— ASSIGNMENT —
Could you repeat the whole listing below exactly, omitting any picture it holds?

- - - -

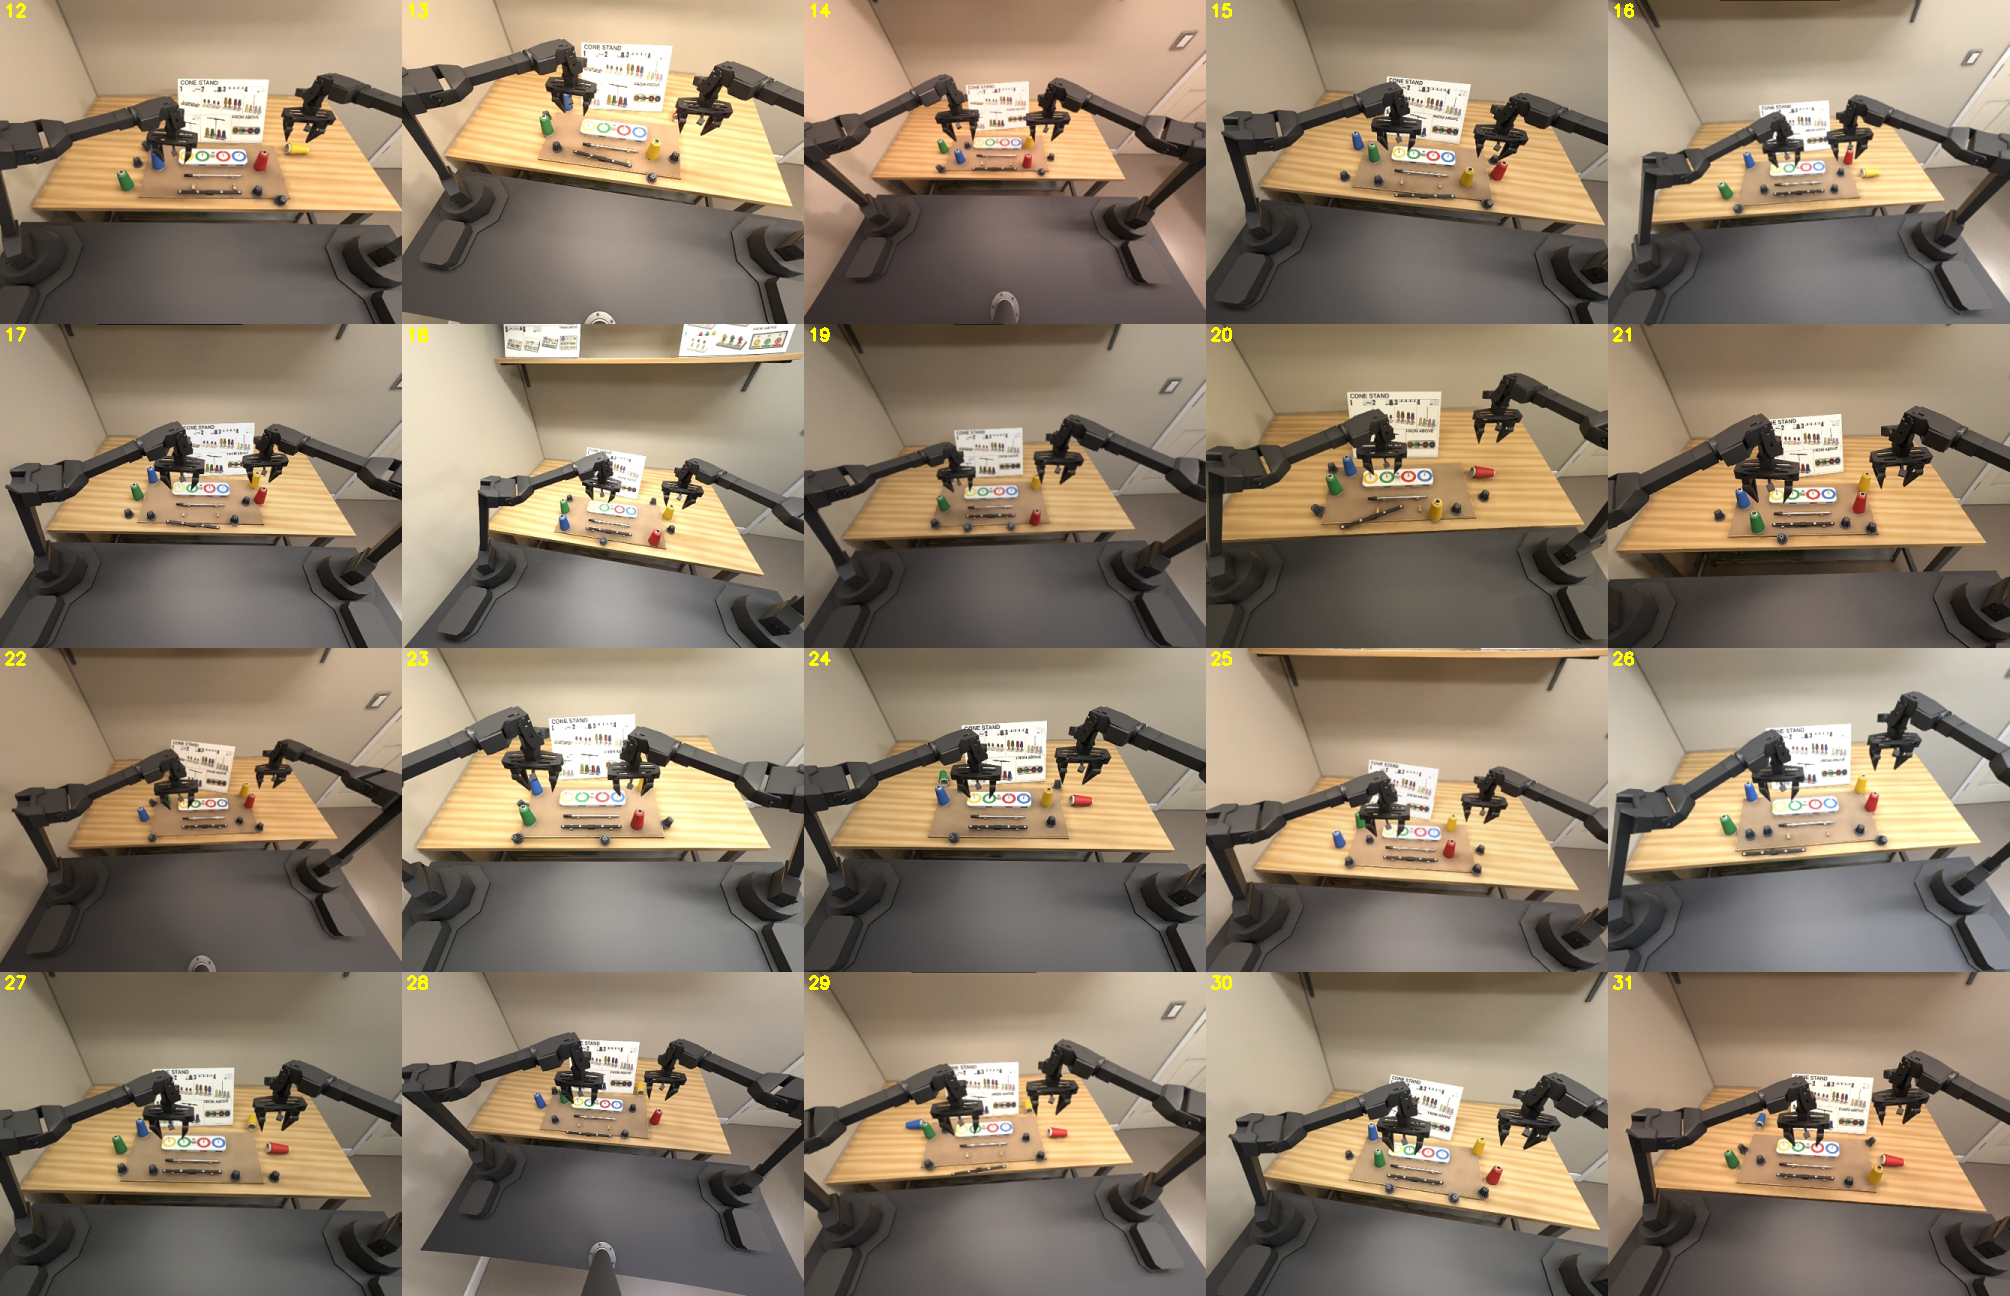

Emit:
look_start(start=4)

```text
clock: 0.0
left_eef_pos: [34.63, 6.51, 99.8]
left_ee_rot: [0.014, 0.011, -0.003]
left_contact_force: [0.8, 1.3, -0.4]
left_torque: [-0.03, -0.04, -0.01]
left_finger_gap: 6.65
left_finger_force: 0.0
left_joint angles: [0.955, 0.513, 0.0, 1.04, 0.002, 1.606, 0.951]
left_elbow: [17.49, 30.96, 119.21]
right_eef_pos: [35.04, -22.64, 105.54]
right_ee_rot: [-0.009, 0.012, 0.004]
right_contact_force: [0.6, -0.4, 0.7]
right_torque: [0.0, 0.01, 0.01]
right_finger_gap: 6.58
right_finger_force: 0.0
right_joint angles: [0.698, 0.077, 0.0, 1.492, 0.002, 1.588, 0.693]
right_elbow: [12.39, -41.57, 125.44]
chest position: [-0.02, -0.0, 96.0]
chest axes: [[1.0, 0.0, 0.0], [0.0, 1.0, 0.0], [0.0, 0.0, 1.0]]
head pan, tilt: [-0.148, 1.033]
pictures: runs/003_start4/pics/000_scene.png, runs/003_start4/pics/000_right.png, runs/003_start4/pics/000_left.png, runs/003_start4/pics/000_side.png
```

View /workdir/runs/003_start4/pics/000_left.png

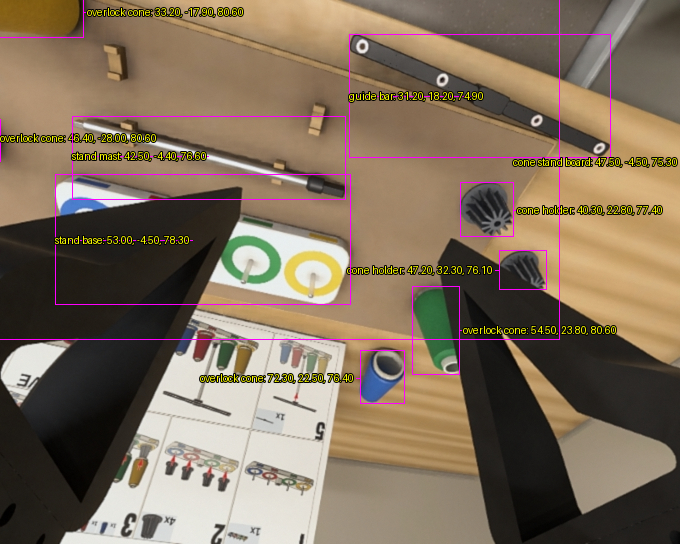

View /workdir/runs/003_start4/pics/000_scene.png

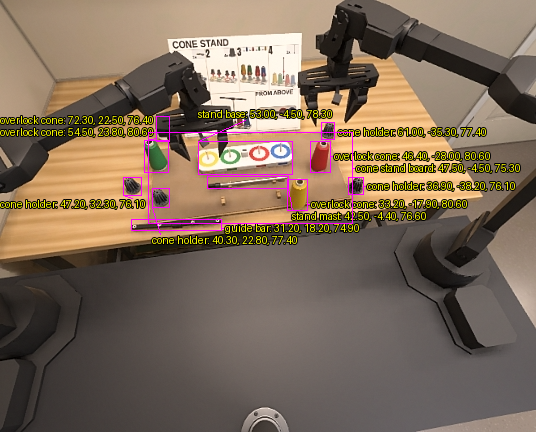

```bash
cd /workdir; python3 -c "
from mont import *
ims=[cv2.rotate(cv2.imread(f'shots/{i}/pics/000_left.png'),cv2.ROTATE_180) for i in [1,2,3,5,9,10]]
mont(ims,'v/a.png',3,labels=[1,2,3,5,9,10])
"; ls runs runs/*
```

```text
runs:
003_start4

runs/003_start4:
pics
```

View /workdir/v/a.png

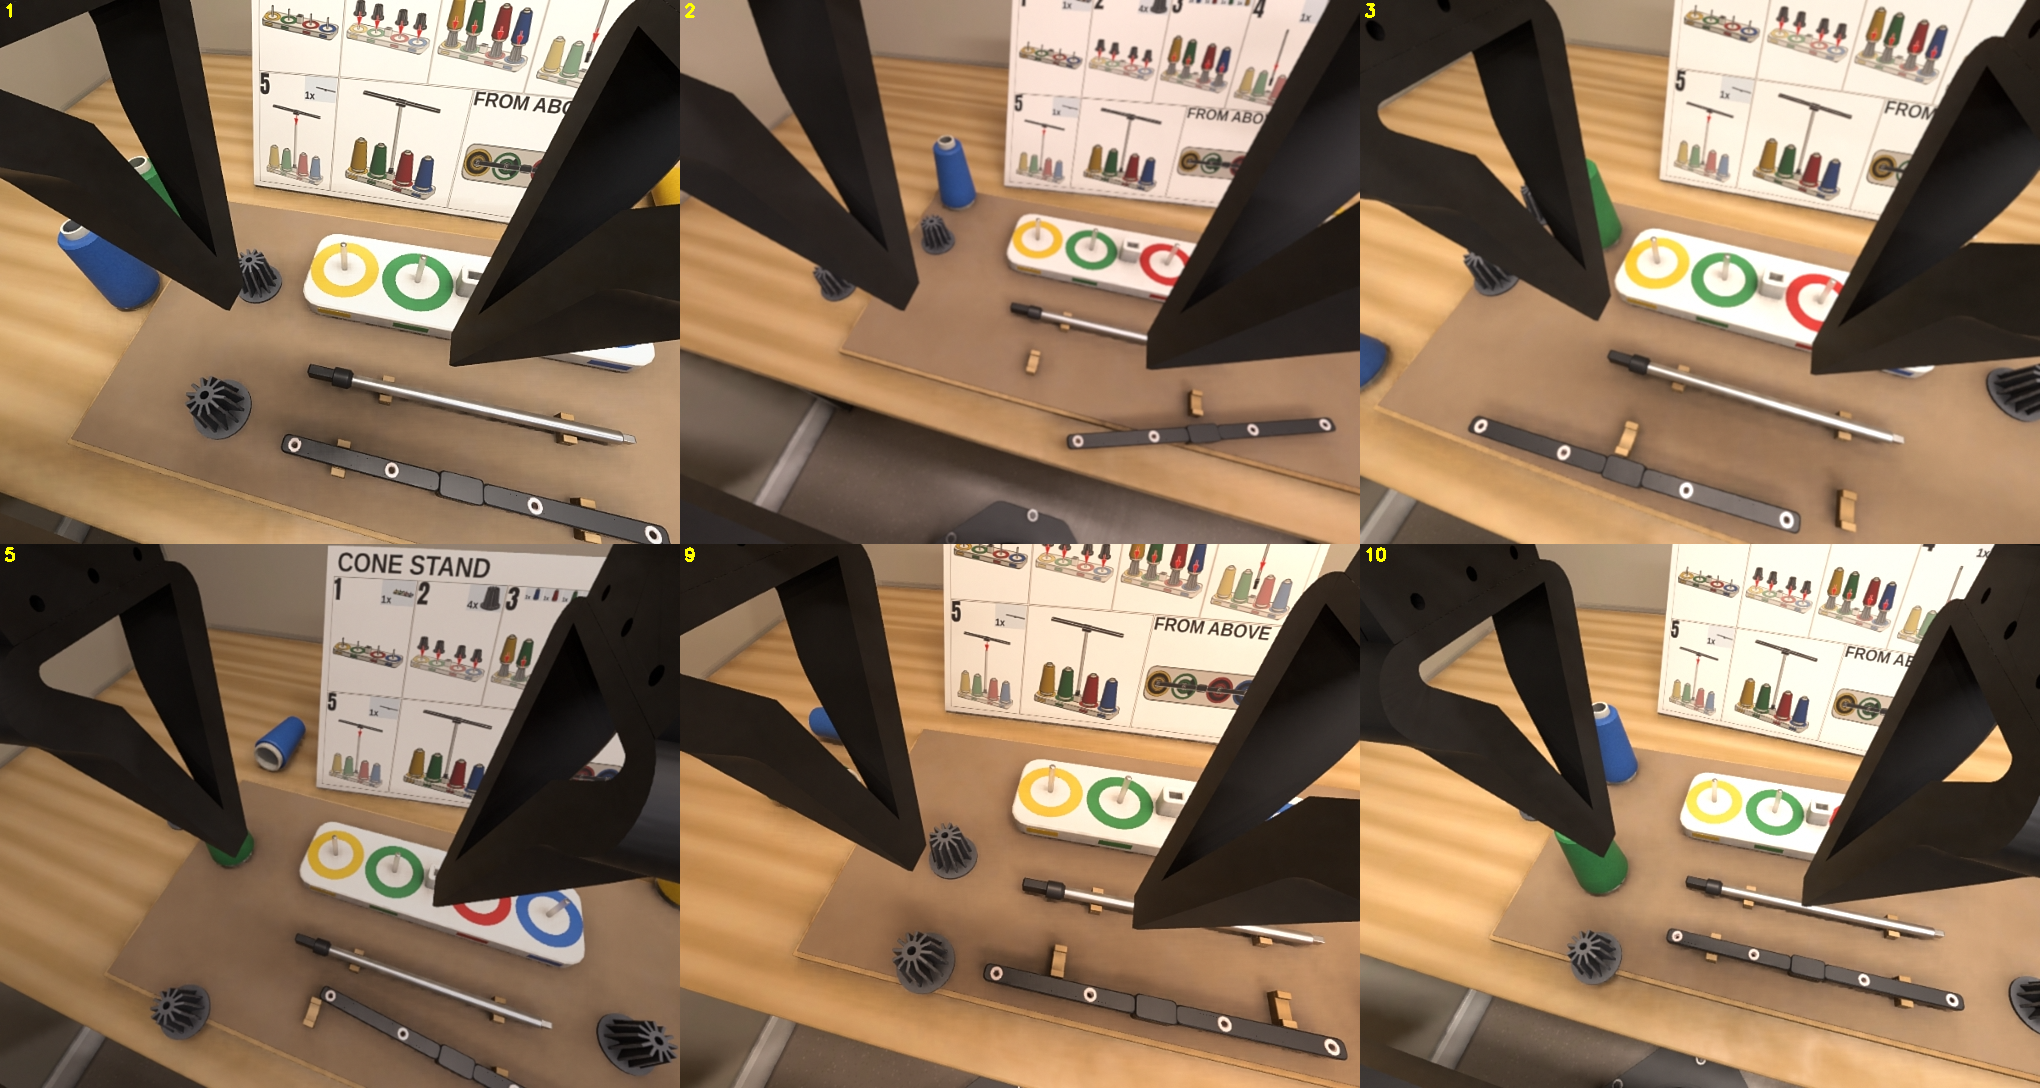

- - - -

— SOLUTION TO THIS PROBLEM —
Emit:
look_start(start=4)

```text
clock: 0.0
left_eef_pos: [34.63, 6.51, 99.8]
left_ee_rot: [0.014, 0.011, -0.003]
left_contact_force: [0.8, 1.3, -0.4]
left_torque: [-0.03, -0.04, -0.01]
left_finger_gap: 6.65
left_finger_force: 0.0
left_joint angles: [0.955, 0.513, 0.0, 1.04, 0.002, 1.606, 0.951]
left_elbow: [17.49, 30.96, 119.21]
right_eef_pos: [35.04, -22.64, 105.54]
right_ee_rot: [-0.009, 0.012, 0.004]
right_contact_force: [0.6, -0.4, 0.7]
right_torque: [0.0, 0.01, 0.01]
right_finger_gap: 6.58
right_finger_force: 0.0
right_joint angles: [0.698, 0.077, 0.0, 1.492, 0.002, 1.588, 0.693]
right_elbow: [12.39, -41.57, 125.44]
chest position: [-0.02, -0.0, 96.0]
chest axes: [[1.0, 0.0, 0.0], [0.0, 1.0, 0.0], [0.0, 0.0, 1.0]]
head pan, tilt: [-0.148, 1.033]
pictures: runs/003_start4/pics/000_scene.png, runs/003_start4/pics/000_right.png, runs/003_start4/pics/000_left.png, runs/003_start4/pics/000_side.png
```

View /workdir/runs/003_start4/pics/000_left.png


View /workdir/runs/003_start4/pics/000_scene.png


```bash
cd /workdir; python3 -c "
from mont import *
ims=[cv2.rotate(cv2.imread(f'shots/{i}/pics/000_left.png'),cv2.ROTATE_180) for i in [1,2,3,5,9,10]]
mont(ims,'v/a.png',3,labels=[1,2,3,5,9,10])
"; ls runs runs/*
```

```text
runs:
003_start4

runs/003_start4:
pics
```

View /workdir/v/a.png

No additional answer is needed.